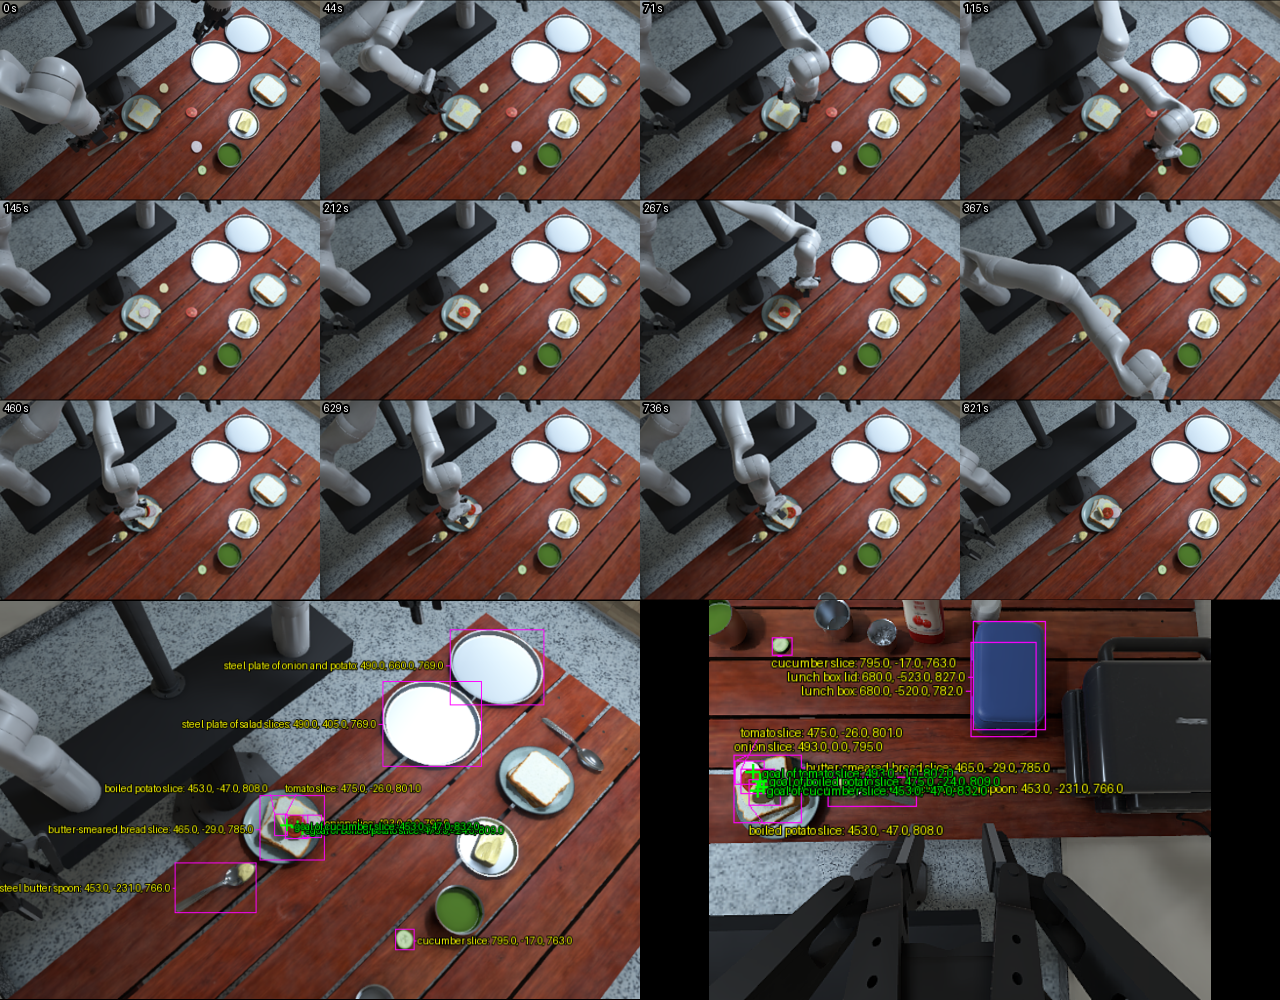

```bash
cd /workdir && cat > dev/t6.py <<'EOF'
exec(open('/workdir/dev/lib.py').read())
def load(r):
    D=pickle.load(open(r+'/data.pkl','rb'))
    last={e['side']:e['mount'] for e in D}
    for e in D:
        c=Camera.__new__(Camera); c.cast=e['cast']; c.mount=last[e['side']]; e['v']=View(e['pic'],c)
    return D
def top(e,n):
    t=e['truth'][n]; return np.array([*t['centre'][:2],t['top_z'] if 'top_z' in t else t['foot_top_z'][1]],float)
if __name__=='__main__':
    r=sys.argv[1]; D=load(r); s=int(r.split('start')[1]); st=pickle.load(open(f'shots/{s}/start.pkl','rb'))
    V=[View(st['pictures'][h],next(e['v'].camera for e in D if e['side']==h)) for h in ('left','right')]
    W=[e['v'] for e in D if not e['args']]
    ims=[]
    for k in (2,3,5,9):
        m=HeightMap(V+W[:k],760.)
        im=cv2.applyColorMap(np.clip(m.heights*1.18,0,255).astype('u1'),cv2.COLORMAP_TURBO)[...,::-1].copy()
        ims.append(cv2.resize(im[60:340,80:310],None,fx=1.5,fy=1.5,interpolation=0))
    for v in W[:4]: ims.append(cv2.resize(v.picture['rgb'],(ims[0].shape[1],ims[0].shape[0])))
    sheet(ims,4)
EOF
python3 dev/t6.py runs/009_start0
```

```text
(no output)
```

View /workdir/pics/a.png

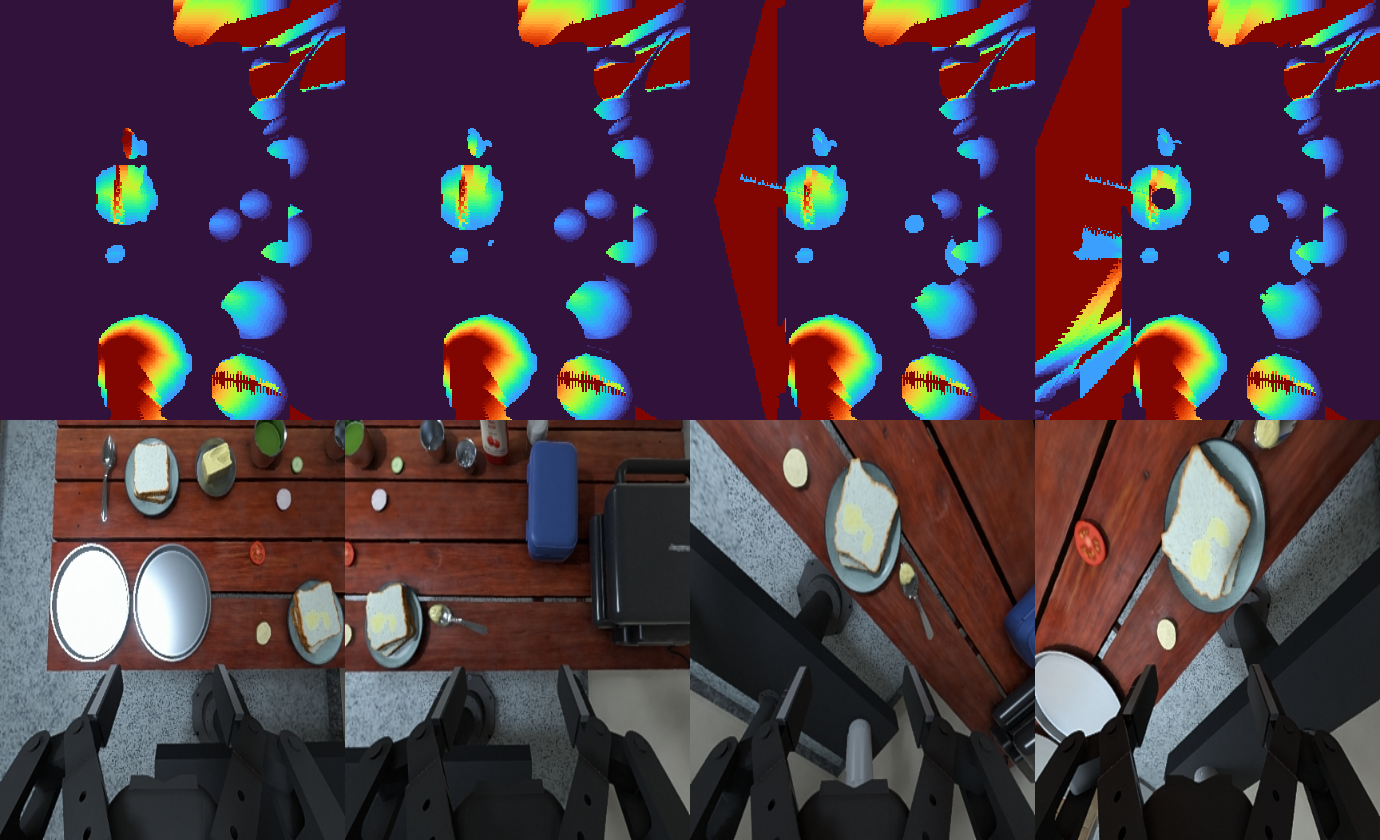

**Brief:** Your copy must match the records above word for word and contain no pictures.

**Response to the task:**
```bash
cd /workdir && cat > dev/t6.py <<'EOF'
exec(open('/workdir/dev/lib.py').read())
def load(r):
    D=pickle.load(open(r+'/data.pkl','rb'))
    last={e['side']:e['mount'] for e in D}
    for e in D:
        c=Camera.__new__(Camera); c.cast=e['cast']; c.mount=last[e['side']]; e['v']=View(e['pic'],c)
    return D
def top(e,n):
    t=e['truth'][n]; return np.array([*t['centre'][:2],t['top_z'] if 'top_z' in t else t['foot_top_z'][1]],float)
if __name__=='__main__':
    r=sys.argv[1]; D=load(r); s=int(r.split('start')[1]); st=pickle.load(open(f'shots/{s}/start.pkl','rb'))
    V=[View(st['pictures'][h],next(e['v'].camera for e in D if e['side']==h)) for h in ('left','right')]
    W=[e['v'] for e in D if not e['args']]
    ims=[]
    for k in (2,3,5,9):
        m=HeightMap(V+W[:k],760.)
        im=cv2.applyColorMap(np.clip(m.heights*1.18,0,255).astype('u1'),cv2.COLORMAP_TURBO)[...,::-1].copy()
        ims.append(cv2.resize(im[60:340,80:310],None,fx=1.5,fy=1.5,interpolation=0))
    for v in W[:4]: ims.append(cv2.resize(v.picture['rgb'],(ims[0].shape[1],ims[0].shape[0])))
    sheet(ims,4)
EOF
python3 dev/t6.py runs/009_start0
```

```text
(no output)
```

View /workdir/pics/a.png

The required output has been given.